Presidential Perspectives: Injury and Identity

In this series on The Bell, President Lindsay brings a variety of perspectives from his corner office in Frost to the far-flung corners of the world where he travels—and everything in between.

Growing up, Gordon Hayward never saw himself playing in the NBA. His first appearance in the sports pages was for tennis—not basketball—and as a 5’11” high school freshman, he considered quitting basketball entirely. His mother convinced him to stick it out and Hayward underwent an enormous growth spurt, growing eventually to stand at 6’8”. The guard skillset that his father, who did not expect Hayward to grow to such a height, pushed toward him became coupled with the size of a power forward.

This unique combination catapulted Hayward to a tremendous success as a college basketball player, eventually drafting him ninth overall in the 2010 NBA draft to the Utah Jazz. After seven excellent seasons with the Jazz, Hayward came to Boston earlier this year in a blockbuster trade. He was joined weeks later by generational talent Kyrie Irving. After moving his young family across the country, Hayward was poised for a breakout season.
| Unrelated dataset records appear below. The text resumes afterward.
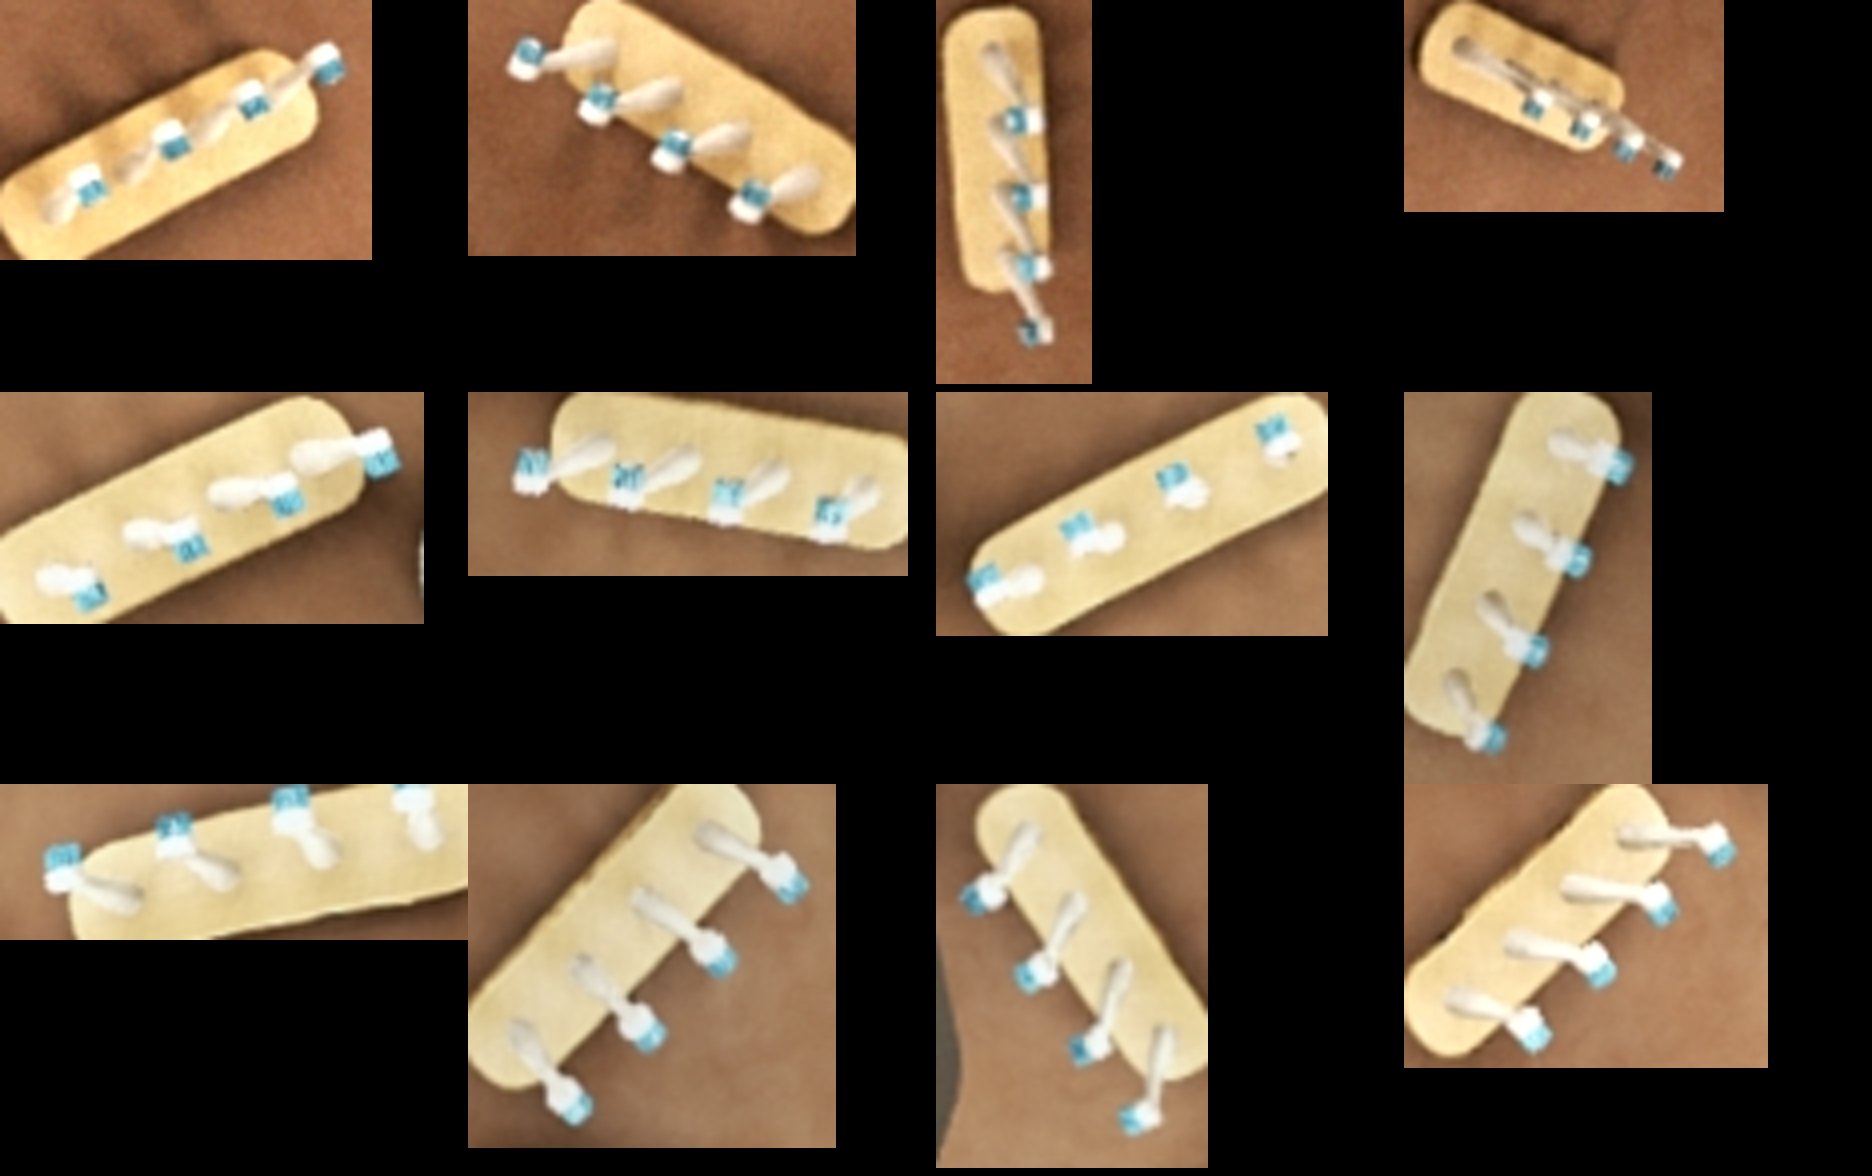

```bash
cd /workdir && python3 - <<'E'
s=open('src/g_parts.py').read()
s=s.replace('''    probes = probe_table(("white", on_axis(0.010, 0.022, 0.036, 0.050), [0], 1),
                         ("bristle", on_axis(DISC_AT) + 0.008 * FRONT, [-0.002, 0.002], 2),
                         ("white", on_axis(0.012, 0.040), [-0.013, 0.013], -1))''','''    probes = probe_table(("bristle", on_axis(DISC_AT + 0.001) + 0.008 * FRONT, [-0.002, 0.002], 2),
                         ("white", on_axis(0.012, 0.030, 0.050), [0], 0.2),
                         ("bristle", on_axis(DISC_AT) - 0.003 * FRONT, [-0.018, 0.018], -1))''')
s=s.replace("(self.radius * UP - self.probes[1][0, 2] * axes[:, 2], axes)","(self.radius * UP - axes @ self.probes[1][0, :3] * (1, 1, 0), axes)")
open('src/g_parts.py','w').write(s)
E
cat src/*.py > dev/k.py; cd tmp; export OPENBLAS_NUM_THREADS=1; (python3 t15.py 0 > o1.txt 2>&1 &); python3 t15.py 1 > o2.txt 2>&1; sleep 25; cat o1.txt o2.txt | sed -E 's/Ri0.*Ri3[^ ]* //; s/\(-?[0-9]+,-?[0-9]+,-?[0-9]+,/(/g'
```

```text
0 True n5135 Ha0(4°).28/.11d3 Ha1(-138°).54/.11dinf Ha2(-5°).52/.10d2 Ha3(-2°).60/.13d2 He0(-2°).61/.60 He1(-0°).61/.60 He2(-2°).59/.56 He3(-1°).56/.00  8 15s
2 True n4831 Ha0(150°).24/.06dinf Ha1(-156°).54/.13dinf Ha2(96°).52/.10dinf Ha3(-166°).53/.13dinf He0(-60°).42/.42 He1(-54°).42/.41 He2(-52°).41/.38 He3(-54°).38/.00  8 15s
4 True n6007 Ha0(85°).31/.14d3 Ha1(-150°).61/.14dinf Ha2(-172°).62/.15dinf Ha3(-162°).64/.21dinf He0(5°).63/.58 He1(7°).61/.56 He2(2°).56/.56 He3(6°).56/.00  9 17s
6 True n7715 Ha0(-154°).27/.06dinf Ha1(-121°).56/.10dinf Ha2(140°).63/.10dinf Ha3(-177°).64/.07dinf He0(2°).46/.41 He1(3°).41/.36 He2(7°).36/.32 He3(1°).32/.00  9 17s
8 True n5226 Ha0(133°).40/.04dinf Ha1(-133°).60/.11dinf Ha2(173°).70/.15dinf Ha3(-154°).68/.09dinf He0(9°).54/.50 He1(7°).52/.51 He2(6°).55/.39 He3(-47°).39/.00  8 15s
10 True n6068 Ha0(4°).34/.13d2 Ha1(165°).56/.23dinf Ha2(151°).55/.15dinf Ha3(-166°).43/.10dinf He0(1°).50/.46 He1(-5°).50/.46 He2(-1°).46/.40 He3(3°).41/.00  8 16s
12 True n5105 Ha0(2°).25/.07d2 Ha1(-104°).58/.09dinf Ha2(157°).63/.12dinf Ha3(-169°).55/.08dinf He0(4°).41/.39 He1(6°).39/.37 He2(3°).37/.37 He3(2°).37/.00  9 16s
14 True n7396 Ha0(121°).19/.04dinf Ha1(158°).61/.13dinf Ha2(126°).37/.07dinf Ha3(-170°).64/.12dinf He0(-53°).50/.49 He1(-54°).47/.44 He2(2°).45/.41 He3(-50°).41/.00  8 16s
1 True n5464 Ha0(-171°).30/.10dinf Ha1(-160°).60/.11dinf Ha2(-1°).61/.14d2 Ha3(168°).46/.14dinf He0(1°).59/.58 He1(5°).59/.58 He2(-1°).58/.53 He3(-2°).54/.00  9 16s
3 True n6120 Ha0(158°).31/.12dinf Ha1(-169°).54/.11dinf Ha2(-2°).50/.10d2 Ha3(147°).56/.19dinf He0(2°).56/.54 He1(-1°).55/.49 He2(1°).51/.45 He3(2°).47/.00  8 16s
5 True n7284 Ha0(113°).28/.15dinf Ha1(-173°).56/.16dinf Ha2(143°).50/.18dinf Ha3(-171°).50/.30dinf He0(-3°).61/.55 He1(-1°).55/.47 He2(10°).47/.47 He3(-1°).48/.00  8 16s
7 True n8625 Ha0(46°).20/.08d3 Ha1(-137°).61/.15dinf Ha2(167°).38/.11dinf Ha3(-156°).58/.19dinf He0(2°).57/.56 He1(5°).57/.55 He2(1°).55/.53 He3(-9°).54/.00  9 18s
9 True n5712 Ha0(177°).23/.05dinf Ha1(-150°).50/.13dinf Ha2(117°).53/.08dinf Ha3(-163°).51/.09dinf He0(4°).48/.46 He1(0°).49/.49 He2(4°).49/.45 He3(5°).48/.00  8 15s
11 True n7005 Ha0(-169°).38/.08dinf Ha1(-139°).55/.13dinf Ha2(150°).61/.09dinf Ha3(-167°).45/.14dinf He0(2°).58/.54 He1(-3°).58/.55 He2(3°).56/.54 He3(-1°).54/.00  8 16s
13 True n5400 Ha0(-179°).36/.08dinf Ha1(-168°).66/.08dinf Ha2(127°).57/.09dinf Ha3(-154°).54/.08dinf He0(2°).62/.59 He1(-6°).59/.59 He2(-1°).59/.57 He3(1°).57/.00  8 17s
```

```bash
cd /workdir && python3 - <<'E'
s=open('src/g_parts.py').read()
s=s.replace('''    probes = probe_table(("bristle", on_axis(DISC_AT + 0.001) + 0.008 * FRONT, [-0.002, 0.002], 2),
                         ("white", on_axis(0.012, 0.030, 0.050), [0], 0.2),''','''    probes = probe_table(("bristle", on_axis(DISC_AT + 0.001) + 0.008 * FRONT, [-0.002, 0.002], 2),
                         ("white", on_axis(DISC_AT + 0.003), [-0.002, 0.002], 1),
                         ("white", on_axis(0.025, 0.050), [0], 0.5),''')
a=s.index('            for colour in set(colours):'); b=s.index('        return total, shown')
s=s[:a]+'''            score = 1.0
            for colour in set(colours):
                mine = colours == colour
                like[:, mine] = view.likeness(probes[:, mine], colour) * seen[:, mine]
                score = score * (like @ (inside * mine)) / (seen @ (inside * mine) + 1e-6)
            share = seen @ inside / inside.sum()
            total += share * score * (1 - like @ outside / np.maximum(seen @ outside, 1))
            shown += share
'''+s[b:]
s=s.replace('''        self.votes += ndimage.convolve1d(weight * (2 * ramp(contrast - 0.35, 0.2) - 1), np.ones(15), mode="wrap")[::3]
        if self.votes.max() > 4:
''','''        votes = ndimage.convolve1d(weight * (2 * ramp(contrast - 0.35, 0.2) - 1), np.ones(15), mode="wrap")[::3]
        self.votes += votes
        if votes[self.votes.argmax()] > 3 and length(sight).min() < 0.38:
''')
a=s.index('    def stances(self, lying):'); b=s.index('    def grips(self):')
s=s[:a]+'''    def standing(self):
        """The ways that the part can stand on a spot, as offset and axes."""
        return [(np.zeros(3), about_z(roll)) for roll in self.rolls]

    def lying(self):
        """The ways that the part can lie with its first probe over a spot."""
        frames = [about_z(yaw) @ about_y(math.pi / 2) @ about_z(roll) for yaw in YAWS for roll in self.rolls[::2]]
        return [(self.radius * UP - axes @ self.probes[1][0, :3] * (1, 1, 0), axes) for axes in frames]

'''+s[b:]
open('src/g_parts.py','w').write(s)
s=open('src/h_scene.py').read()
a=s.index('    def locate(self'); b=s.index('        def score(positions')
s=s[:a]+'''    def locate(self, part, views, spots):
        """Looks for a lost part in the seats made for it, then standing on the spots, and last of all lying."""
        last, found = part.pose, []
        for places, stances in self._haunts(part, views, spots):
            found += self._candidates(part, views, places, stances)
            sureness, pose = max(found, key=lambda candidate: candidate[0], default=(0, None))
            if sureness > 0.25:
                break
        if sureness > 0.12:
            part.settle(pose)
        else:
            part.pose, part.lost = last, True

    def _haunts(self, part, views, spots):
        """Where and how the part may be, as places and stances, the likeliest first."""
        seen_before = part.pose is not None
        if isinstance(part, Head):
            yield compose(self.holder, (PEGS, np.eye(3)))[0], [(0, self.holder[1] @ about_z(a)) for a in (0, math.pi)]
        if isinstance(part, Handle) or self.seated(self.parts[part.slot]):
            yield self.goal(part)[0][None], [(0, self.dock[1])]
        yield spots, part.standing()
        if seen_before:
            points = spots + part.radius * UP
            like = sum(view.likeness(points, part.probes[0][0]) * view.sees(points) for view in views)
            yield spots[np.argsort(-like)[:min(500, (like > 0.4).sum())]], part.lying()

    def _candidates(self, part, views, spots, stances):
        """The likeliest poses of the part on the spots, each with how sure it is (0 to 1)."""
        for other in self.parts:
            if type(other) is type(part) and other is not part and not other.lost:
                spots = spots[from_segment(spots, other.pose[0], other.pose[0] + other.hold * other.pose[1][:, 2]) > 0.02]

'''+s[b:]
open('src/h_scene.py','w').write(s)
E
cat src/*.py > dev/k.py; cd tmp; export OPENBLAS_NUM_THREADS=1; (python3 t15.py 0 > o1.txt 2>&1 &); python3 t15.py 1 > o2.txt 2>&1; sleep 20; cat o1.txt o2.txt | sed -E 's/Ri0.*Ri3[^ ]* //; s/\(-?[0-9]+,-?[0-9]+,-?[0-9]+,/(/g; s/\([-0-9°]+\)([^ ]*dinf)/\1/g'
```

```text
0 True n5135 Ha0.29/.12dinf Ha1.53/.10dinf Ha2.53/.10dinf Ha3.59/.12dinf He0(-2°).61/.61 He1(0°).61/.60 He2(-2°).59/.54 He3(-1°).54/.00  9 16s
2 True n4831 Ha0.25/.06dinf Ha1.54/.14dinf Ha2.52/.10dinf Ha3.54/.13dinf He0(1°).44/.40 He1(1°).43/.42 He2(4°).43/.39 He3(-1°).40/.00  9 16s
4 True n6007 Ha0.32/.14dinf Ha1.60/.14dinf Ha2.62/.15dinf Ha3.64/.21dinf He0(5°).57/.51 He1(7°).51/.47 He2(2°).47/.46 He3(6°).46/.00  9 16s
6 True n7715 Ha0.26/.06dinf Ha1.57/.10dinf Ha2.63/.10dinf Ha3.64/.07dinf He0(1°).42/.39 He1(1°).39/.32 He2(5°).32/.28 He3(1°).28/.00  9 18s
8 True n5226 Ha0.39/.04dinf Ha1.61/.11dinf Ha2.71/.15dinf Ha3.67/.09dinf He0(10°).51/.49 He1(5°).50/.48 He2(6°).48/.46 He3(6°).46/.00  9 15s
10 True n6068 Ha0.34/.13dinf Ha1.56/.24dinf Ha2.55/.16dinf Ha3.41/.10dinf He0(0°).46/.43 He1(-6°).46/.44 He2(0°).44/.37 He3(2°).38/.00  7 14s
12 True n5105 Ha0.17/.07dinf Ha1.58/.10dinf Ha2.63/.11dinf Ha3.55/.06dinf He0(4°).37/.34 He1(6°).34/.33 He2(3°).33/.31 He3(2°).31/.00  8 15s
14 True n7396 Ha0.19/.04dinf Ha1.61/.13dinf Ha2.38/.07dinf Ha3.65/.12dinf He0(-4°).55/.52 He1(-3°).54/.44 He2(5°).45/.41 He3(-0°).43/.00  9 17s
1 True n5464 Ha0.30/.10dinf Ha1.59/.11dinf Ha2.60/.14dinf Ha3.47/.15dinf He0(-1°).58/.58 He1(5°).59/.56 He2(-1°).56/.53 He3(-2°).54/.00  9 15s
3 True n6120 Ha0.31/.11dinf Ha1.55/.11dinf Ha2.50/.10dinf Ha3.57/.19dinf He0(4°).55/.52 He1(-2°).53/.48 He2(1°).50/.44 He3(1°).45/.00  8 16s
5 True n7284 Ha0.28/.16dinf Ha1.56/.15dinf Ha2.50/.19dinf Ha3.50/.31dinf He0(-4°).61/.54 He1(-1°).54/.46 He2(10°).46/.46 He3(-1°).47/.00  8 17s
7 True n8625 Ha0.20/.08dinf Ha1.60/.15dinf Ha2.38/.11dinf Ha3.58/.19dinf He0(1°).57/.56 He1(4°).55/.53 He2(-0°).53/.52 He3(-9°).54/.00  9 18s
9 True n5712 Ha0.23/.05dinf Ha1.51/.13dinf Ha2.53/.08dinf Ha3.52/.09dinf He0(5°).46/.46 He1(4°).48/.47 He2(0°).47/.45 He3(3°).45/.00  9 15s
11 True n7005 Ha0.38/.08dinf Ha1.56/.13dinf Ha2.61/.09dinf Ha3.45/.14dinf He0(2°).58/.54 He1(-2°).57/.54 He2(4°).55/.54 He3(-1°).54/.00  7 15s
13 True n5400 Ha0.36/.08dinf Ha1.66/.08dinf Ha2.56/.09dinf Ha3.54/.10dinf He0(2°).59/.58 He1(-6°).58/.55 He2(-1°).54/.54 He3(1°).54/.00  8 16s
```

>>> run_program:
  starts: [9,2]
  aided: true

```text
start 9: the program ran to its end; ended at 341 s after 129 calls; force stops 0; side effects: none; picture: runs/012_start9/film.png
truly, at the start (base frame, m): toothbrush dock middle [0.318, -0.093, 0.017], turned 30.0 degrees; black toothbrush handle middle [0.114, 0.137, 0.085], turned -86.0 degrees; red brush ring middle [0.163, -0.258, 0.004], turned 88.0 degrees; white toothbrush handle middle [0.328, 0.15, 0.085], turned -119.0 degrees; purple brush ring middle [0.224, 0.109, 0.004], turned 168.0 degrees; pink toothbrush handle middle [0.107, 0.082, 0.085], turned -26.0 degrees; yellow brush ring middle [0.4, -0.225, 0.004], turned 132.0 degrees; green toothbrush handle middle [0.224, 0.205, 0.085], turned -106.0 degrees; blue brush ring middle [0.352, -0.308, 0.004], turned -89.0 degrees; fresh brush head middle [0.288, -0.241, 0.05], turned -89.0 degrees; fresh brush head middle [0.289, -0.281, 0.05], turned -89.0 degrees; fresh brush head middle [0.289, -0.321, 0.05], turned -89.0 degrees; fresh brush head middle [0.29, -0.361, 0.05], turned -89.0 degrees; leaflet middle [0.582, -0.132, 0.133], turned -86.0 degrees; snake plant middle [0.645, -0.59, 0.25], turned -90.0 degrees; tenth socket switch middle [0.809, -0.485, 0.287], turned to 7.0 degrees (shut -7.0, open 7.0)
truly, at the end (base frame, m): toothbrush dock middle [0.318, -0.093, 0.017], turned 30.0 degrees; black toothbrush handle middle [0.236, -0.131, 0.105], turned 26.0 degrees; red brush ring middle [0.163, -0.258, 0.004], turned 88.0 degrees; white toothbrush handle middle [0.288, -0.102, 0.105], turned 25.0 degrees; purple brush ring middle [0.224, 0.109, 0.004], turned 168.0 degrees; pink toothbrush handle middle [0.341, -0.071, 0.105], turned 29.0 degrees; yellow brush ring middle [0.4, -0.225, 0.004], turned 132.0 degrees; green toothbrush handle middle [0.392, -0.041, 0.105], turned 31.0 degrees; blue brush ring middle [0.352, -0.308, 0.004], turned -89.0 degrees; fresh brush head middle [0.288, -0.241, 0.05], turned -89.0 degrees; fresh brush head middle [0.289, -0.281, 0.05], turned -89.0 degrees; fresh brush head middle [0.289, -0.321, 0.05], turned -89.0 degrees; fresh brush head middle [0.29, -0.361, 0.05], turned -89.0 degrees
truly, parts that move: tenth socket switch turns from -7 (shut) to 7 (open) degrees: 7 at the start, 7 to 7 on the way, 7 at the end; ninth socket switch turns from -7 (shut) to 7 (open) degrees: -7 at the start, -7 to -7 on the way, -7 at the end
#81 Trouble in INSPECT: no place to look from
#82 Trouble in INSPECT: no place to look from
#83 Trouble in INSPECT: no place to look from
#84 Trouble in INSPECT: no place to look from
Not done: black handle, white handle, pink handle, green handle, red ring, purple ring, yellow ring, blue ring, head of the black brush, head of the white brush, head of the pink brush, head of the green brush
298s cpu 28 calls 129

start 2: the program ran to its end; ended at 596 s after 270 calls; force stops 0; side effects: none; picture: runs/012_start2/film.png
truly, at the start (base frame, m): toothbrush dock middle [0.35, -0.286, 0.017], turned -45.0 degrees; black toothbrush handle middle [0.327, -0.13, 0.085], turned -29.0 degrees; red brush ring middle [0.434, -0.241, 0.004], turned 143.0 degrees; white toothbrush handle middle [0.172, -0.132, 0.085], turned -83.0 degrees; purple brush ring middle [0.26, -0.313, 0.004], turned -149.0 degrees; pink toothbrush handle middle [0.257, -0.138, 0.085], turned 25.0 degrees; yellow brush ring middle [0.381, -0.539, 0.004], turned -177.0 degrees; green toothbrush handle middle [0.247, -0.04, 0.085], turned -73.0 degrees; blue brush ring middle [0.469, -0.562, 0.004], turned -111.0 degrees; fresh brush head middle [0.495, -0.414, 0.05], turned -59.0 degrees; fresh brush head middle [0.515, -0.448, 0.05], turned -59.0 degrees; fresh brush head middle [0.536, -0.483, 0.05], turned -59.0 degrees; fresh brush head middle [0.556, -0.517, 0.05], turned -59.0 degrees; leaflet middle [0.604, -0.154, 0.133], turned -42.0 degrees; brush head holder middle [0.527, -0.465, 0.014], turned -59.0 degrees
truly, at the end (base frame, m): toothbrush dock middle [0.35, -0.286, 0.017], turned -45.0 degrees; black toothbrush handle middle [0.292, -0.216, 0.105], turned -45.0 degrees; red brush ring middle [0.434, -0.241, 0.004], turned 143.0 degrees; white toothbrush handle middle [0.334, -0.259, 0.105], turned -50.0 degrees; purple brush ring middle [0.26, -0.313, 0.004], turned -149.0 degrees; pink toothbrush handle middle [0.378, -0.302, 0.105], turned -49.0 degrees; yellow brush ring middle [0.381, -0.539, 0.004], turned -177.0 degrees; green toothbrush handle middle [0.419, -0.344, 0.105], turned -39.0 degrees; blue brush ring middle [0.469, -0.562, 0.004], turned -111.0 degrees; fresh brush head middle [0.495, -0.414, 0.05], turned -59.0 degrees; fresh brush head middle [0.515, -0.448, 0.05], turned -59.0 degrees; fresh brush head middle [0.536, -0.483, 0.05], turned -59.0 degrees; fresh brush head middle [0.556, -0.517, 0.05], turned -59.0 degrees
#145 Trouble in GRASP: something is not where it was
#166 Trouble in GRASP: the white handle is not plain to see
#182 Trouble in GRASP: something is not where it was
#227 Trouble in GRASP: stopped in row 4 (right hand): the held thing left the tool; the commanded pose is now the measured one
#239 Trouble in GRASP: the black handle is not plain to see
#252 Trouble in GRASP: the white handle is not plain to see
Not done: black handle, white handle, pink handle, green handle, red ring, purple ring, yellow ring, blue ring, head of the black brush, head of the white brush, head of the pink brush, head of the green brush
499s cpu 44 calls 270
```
Expectations could not have been higher for a young and tremendously talented Boston Celtic. And then, just minutes into the season opener, Hayward suffered a gruesome injury to his ankle.

We all struggle with identity; it’s human nature. And while many of us have a proclivity to make an idol of our work, there are few areas where this is as clearly visible than in the world of professional sports. I recently had the chance to bring a group of students to visit Jack Easterby (pictured above, left), team character coach and director of team development for the New England Patriots. He spoke movingly about the uncertainties involved in pursuing a career in athletics and tying up one’s identity in that. Many of the young people who have the drive and talent to become professional athletes find that by the time they are playing professionally, their identity is so engulfed by the sport they play that it can be hard to find meaning in anything else.

Hayward, fortunately, is expected to make a full and complete recovery and we look forward to what he and Irving will do on the court next season. But not every player is so lucky. Part of Easterby’s work, in a world where a career-ending injury is a possibility during every play, is helping players come to understand their value, self-worth and identity outside of the game of football. Easterby reminded our students that we are fortunate to be called to live into our Christian witness and are invited to place our identity in Christ.

Three weeks ago, we had the privilege of hosting Tim Tebow on our campus to speak to students, alumni and trustees at our “Evening of All-Stars” for Gordon’s annual Celebration of Faithful Leadership. Tebow spoke about gaining a healthy perspective: “It’s not about championships or awards; it’s about people. Sports is a platform to talk about things that are important.” Tebows’ words ring true not just for athletics but in all areas of life.

At Gordon we like to say that victory isn’t about winning; it’s about finishing well. As Dr. Marv Wilson, our honoree at the Celebration of Faithful Leadership, reminds us, “There are no non-sacred professions and there are no non-sacred callings.” The Lord has given each of us a unique platform, not for our glory, but to glorify Him. I’m grateful each day to be at an institution that raises up young women and men who desire to glorify the Lord in all that they do.